Hong Kong now reports higher Covid mortality than any other 1M+ country at any time during the pandemic.

… thus prompting Raffi to tweet: (HT Jay Bhattacharya)

Here’s a proposal: if you, in your capacity as an “expert”, at any point in the past two years supported blunt restrictions on *all* human beings regardless of health or risk or age or vulnerability, you can stop talking now and preserve whatever dignity you may have left.

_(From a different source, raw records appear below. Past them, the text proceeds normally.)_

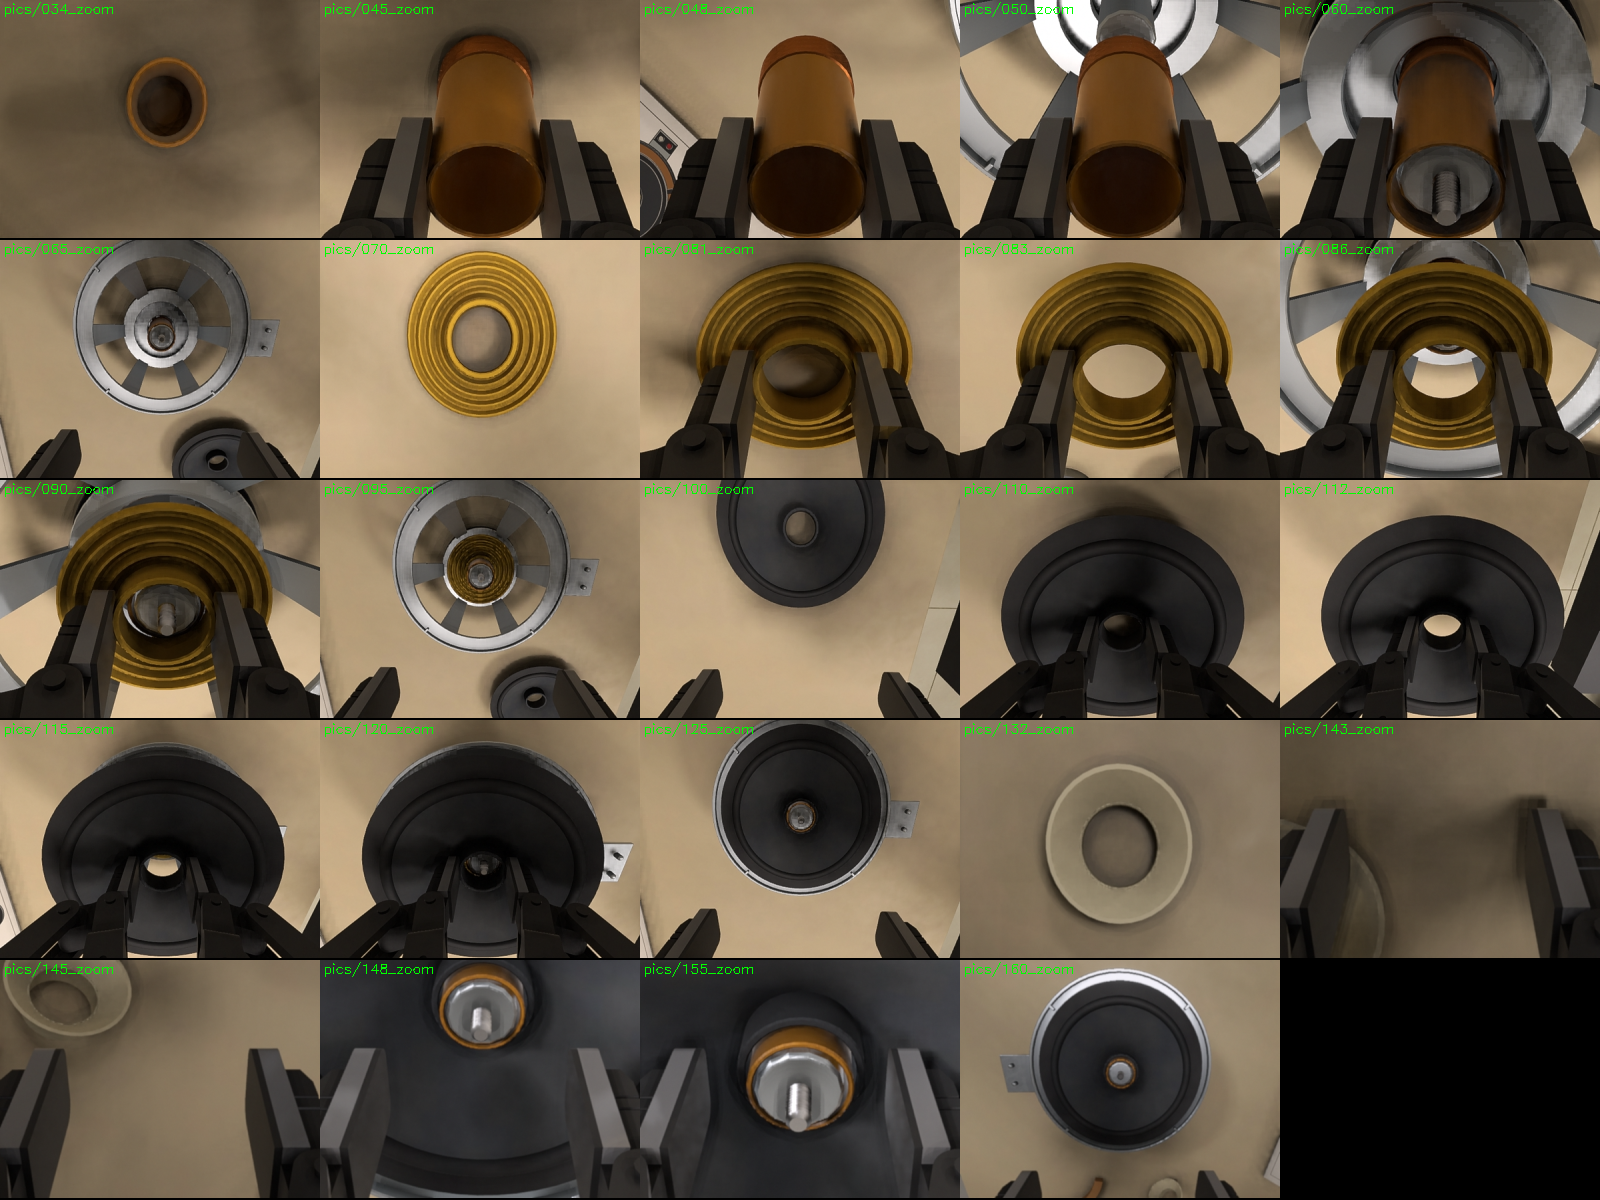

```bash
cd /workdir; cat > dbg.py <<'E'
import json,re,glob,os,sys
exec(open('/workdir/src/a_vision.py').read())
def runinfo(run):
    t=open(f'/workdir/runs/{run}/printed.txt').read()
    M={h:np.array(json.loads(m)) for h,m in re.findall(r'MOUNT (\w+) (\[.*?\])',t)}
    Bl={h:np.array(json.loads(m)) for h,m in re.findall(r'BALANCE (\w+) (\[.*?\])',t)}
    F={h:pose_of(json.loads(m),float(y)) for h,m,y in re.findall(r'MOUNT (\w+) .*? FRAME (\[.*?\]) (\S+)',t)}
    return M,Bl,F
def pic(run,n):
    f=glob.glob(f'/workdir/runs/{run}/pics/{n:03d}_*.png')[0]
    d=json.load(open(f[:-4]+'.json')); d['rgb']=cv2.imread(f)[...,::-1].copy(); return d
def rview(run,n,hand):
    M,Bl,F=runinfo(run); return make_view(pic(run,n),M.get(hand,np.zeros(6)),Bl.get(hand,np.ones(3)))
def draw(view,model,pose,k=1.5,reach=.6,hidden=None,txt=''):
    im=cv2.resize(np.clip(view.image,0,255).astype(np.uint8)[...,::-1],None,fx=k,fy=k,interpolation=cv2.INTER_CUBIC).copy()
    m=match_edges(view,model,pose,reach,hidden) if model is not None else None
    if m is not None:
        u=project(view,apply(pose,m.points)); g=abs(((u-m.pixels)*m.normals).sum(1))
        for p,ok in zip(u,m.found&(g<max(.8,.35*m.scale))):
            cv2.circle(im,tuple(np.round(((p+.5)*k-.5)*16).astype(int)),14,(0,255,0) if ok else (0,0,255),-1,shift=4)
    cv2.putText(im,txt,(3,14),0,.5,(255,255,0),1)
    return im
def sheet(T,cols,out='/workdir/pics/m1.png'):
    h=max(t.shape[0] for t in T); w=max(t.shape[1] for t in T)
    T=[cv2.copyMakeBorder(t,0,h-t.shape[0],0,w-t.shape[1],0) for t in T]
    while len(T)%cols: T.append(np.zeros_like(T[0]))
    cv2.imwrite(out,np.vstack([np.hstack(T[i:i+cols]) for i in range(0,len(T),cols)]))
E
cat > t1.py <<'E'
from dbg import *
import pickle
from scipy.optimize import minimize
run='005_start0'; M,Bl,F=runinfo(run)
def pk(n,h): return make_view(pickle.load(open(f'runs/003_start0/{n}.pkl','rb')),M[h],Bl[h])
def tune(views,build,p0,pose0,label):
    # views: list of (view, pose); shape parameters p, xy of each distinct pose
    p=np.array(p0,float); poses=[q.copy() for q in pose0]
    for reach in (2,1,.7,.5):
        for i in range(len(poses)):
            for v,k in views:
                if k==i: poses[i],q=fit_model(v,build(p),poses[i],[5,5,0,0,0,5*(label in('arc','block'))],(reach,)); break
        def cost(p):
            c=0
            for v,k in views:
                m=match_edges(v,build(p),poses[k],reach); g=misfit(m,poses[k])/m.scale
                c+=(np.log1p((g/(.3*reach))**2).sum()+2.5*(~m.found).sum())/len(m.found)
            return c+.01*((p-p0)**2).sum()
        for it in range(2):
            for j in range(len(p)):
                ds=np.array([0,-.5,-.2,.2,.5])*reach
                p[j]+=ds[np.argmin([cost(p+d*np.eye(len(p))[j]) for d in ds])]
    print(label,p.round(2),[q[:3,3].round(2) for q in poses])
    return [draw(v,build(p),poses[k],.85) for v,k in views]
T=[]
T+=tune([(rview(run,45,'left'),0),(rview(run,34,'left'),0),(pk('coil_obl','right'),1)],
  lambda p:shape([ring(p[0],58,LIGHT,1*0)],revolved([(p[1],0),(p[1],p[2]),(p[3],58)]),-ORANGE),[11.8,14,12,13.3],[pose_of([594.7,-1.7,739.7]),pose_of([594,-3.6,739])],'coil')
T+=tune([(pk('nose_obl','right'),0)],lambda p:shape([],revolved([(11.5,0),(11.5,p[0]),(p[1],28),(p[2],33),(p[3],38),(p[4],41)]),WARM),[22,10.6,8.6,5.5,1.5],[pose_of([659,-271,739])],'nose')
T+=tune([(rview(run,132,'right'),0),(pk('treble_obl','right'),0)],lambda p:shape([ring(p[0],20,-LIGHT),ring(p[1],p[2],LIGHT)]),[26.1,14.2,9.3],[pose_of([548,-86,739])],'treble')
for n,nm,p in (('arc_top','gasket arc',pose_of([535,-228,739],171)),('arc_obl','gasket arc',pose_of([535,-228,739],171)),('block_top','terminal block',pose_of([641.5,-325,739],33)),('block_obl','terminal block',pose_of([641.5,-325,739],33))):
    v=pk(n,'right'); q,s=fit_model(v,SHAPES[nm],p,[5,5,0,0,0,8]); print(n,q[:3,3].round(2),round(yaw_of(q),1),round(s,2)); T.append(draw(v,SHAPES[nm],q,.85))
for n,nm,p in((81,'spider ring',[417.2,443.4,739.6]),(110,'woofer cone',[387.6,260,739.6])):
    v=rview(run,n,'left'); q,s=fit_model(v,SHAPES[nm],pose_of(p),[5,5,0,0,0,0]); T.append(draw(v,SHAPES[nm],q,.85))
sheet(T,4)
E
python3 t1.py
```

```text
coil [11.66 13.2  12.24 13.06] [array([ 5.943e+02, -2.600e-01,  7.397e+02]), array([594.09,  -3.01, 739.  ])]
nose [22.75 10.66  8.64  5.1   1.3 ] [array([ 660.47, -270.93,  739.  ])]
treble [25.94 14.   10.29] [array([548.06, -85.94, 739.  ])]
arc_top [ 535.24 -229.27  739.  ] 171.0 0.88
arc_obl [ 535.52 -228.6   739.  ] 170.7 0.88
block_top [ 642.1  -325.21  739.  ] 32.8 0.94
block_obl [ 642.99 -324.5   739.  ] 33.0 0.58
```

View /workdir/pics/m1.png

The straw man is really wreaking havoc in China, as this Wall Street Journal report documents. A slice:

The 5,154 new symptomatic and asymptomatic infections found Monday are the highest since early 2020, when the epidemic first erupted in China. About 4,000 were from Jilin province, according to National Health Commission data published Tuesday.

The majority of infections were in Jilin City and the nearby provincial capital of Changchun, where residents had already been placed under “closed management.” Nonessential businesses must shut and people stay home, with one household member allowed out every other day to buy food and other necessities, while all residents undergo multiple rounds of testing.

Since the first case was detected in Jilin on March 1, new infections in the province had hovered about 100 a day. But numbers surged Saturday, and China’s vice-premier in charge of its anti-Covid strategy, Sun Chunlan, arrived the next day to spearhead the campaign to halt the outbreak.

Ms. Sun told authorities to speed up screening by using both nucleic acid and rapid antigen tests, state news agency Xinhua reported.

Seven hospitals were ordered to empty their wards and turn all efforts to treating symptomatic Covid-19 patients. The province is also building five makeshift treatment facilities to house and observe asymptomatic cases, bringing the available bed count to almost 30 000, according to data provided by the Jilin provincial government during a press briefing Tuesday.

(DBx: Keep in mind these facts: The newly detected infections in China are of Omicron. Omicron is far less dangerous than earlier Covid variants. China – the ‘government’ of which has resorted literally to welding shut household doors to prevent people from leaving home – has tyrannically long pursued a policy of zero Covid. Covid continues to pose serious risks overwhelmingly only to the very elderly. Jilin City’s population is 3.6 million. And yet, if this WSJ report is accurate, some hospitals are commanded to ignore all other illnesses and injuries in order exclusively to treat symptomatic Covid patients.

You tell me if you think I exaggerate when I insist on the reality of Covid Derangement Syndrome.

I submit that those of you who worry that the Chinese state has of late been unleashing its genius, cunning, and power to turn China into the globe’s mighty economic hegemon can stop worrying.)